The most common reaction when I tell people I don’t have television is one of disbelief. People can’t understand how I function with two children and no TV.
The truth is, four years ago as a stay at home mum I took a step back and looked at how often my 2-year-old was plopped in front of the TV. The convenience of having an on-demand babysitter was great! But when I heard her say “basket” with an American accent, I cringed. Dora had been teaching her a little too much while they were exploring. So I made a conscious decision to get rid of TV and the results were amazing. It’s true that I could have monitored what she was watching and when she was watching it, but getting rid of the problem all together seemed so much easier.
As a family our evening hours went from sinking into zombie mode in front of the telly to catching up with one another, reading together and I know it sounds cheesy, but little moments like creating music with kitchen utensils.
The scary thing is it wasn’t until I removed TV from the picture, that I started seeing how television programming could potentially programme children. Iconic series’ such as Shortland Street, where the whole family would convene for the evening screening, turned into an absolute horror show. Had I really been exposing my child to a programme that normalised or at least too often highlighted infidelity, lying, retaliation and a bunch of other things?
Yes, I had. And I began to feel very guilty. There are morals and values that as parents we should be responsible for bringing to light…not Shorty Street.
Data from the Growing up in New Zealand project conducted in 2014 only confirmed my worries:
- Almost 64 per cent of infants watched television, DVDs or videos at home for one to three hours a day.
- Nearly 9 percent of infants tuned in daily for more than three hours.
- 81 percent of infants were exposed to TV in the home, including adult programmes, for extended periods.
An issue that never crossed my mind, however, was obesity. The length of time children sit stationary whilst watching TV is a lead factor in the ever-increasing problem of obesity. They snack while they’re at it and are exposed to fast food advertising.
The most recent New Zealand Health survey found that one in nine, or 11 percent of children in New Zealand are considered obese. Hitting even closer to home personally are the Maori and Pacific Island statistics. Fifteen percent of Maori children and 30 percent of Pacific Island children are obese.
I can’t attribute this solely to being plonked in front of a TV, but I’m sure it doesn’t help.
Now the big question…how do I keep them entertained?
Well as much as I’d like to say I’m Mary Poppins and we sit around singing songs and making beautiful works of art all day, the truth is a little grey.
Between work, school and the general hustle and bustle of home life there’s really only an hour or two to try and keep the tots busy and we do that the good old fashioned way, with talk, books and now and then a movie. Yes! I own a TV screen and a Playstation which has been the light of my television programming free life. Having the ability to choose what and when my kids are watching is a godsend. With everything available on-demand nowadays it’s not hard to find content that is educational, relevant and age appropriate.

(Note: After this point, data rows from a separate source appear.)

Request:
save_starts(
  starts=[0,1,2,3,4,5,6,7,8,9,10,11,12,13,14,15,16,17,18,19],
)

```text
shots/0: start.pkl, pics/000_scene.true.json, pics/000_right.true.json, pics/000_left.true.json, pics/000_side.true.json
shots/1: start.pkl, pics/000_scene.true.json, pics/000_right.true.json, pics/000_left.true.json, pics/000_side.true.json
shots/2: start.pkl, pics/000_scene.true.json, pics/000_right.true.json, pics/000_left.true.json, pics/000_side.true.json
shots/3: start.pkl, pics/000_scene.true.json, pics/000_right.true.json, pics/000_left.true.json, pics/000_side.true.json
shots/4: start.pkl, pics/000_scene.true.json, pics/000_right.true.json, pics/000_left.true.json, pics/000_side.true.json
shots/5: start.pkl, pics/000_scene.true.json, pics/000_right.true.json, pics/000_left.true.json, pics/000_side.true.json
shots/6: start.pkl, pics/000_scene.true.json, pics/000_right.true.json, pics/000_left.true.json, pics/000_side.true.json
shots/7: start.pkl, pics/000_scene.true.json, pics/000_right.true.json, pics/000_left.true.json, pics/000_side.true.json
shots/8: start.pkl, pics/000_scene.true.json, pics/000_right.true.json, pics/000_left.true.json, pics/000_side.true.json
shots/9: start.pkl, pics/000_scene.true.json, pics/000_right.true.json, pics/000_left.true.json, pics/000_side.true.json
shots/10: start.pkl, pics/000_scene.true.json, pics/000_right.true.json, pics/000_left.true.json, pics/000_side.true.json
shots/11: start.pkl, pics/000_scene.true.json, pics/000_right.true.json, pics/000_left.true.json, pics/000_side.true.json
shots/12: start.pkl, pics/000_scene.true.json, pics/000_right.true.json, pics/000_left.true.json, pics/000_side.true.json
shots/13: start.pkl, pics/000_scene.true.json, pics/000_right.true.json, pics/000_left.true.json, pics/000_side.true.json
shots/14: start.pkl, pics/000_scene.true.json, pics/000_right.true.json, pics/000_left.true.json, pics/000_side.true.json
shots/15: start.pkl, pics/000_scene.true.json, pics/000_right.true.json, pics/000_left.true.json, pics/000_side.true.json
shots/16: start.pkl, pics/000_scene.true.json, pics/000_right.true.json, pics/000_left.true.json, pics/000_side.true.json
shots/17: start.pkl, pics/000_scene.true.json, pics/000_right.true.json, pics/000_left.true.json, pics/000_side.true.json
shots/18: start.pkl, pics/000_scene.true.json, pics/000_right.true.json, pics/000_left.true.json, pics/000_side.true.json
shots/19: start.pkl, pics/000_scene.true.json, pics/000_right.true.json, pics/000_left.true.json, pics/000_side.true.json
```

We get outdoors as often as possible and let them run off all the energy their little bodies so readily seem to produce.
Also by incorporating the strong whanau dynamic engrained into our Maori upbringing, there seems to be no shortage of family members willing to step up as teachers and show my children how to cultivate food, hunt, fish and generally be practical, self-sufficient young people.
I have witnessed first-hand the difference between my eldest who was exposed to programmed television for two years and my youngest who has only known what I have made available.
It has also given me the strength to deny them the unnecessary luxury of tablets, laptops and smartphones which were referred to by a wise man at Harvey Norman as “poison for the mind”.
I pride my house on being TV-free. I believe that by choice you can be without TV and devices, and live a healthy, normal and less stressful lifestyle.
It’s a little hypocritical coming from someone who Googles everything on her iPhone, but it works.